Cerebrospinal fluid inflammatory markers to differentiate between neonatal bacterial meningitis and sepsis: A prospective study of diagnostic accuracy

Collaborators, Affiliations
Free article
Multicenter Study

Cerebrospinal fluid inflammatory markers to differentiate between neonatal bacterial meningitis and sepsis: A prospective study of diagnostic accuracy

Nina S Groeneveld et al. Int J Infect Dis. 2024 May.
Free article

Abstract

Objectives: We evaluated the diagnostic accuracy of cerebrospinal fluid (CSF) inflammatory markers for diagnosing bacterial meningitis in neonates with sepsis and/or meningitis.

Methods: Cases were identified from a prospective multicenter study including patients aged 0-3 months with Group B Streptococcal (GBS) or Escherichia coli culture positive sepsis/meningitis. CSF CXCL10, MDC, IL-6, IL-8, IL-10, TNF- α, MIF, IL-1RA, CXCL13, IL-1β, CRP and procalcitonin concentrations were measured with Luminex technology.

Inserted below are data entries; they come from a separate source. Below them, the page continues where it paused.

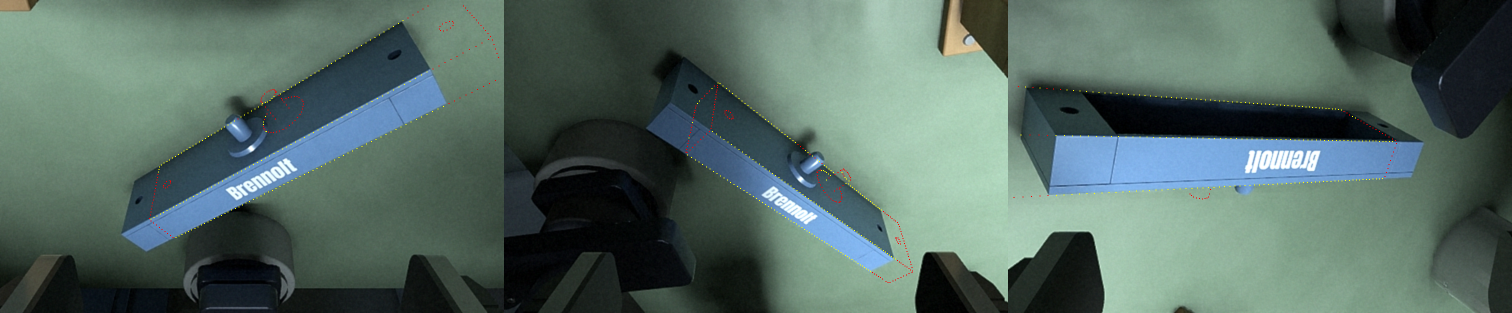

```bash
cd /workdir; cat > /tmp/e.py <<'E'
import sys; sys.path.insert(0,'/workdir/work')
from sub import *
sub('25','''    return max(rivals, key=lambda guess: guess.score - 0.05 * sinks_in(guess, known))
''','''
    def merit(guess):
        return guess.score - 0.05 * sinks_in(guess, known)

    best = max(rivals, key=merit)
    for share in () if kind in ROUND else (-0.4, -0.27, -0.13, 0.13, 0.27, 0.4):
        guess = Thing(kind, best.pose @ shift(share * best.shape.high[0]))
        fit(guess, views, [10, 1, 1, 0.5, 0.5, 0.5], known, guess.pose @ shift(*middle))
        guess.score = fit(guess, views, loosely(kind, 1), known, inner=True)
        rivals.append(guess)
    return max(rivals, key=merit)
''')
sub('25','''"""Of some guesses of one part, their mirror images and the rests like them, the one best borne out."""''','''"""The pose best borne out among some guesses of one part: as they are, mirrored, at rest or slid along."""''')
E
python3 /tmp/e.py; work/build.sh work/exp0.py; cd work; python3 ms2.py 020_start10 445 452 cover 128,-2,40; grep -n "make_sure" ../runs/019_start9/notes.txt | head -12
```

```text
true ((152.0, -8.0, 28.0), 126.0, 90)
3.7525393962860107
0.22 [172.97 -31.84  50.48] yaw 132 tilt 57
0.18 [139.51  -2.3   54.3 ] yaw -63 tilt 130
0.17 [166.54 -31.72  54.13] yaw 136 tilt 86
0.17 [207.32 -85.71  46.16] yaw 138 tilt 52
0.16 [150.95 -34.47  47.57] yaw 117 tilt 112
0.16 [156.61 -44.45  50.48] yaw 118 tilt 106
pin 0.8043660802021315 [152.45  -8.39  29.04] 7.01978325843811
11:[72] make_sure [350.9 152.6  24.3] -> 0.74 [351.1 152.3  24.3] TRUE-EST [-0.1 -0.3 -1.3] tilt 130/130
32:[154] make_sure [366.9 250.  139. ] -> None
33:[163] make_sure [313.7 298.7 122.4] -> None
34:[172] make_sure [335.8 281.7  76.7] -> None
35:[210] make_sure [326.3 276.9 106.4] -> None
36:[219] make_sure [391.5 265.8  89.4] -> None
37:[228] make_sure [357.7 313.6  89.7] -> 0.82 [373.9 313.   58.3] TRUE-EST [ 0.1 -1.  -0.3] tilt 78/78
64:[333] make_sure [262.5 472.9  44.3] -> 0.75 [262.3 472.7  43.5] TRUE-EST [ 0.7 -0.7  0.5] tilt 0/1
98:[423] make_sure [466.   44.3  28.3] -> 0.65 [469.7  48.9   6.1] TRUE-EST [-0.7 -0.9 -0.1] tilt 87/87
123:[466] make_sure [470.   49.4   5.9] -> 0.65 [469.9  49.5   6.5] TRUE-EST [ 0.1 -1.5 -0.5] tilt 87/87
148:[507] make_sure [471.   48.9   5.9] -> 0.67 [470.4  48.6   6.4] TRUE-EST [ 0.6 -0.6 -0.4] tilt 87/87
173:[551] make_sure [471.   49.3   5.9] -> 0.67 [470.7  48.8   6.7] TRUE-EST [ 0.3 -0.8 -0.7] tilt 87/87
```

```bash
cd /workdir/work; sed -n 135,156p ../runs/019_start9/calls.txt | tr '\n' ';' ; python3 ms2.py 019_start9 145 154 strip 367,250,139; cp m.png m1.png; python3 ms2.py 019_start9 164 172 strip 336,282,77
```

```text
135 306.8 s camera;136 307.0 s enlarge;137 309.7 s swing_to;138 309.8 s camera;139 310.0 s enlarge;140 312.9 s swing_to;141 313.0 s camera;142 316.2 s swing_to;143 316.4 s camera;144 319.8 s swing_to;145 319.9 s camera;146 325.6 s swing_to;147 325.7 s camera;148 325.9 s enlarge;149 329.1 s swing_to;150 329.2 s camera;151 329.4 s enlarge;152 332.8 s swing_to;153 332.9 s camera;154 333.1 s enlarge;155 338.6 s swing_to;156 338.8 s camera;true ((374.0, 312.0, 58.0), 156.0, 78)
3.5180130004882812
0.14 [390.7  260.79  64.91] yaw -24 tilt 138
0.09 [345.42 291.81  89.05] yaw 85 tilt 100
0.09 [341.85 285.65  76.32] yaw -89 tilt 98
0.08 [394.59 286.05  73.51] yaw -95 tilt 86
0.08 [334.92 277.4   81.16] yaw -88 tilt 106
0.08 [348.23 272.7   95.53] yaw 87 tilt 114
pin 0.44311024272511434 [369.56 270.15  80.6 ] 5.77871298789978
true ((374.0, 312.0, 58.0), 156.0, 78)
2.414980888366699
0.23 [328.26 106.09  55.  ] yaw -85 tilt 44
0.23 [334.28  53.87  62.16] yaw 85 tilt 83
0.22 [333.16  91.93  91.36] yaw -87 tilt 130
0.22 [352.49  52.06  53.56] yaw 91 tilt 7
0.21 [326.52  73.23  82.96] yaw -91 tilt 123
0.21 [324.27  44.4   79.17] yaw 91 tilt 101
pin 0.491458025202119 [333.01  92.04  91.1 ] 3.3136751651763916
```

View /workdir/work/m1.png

Results: In 61/373 patients (17%) residual CSF from the lumbar puncture was available, of whom 16 (26%) had definitive meningitis, 15 (25%) probable meningitis and 30 (49%) had sepsis. All biomarkers were detectable in CSF and showed significantly higher concentrations in definitive meningitis versus sepsis patients and six biomarkers in probable meningitis versus sepsis patients. Discrimination between definitive meningitis and sepsis was excellent for IL-1RA (area under the receiver operating characteristic curve [AUC] 0.93), TNF-α (AUC 0.92), CXCL10 (AUC 0.90), IL-1β (AUC 0.92), IL-6 (AUC 0.94), IL-10 (AUC 0.93) and a combination of IL-1RA, TNF-α, CXCL-10 and CSF leukocyte count (AUC 0.95). CSF leukocyte count remained the predictor with the highest diagnostic accuracy (AUC 0.96).

Conclusion: CSF inflammatory markers can be used to differentiate between neonatal sepsis and meningitis.

Keywords: Cerebrospinal fluid; Diagnostic; Neonatal meningitis; Neonatal sepsis.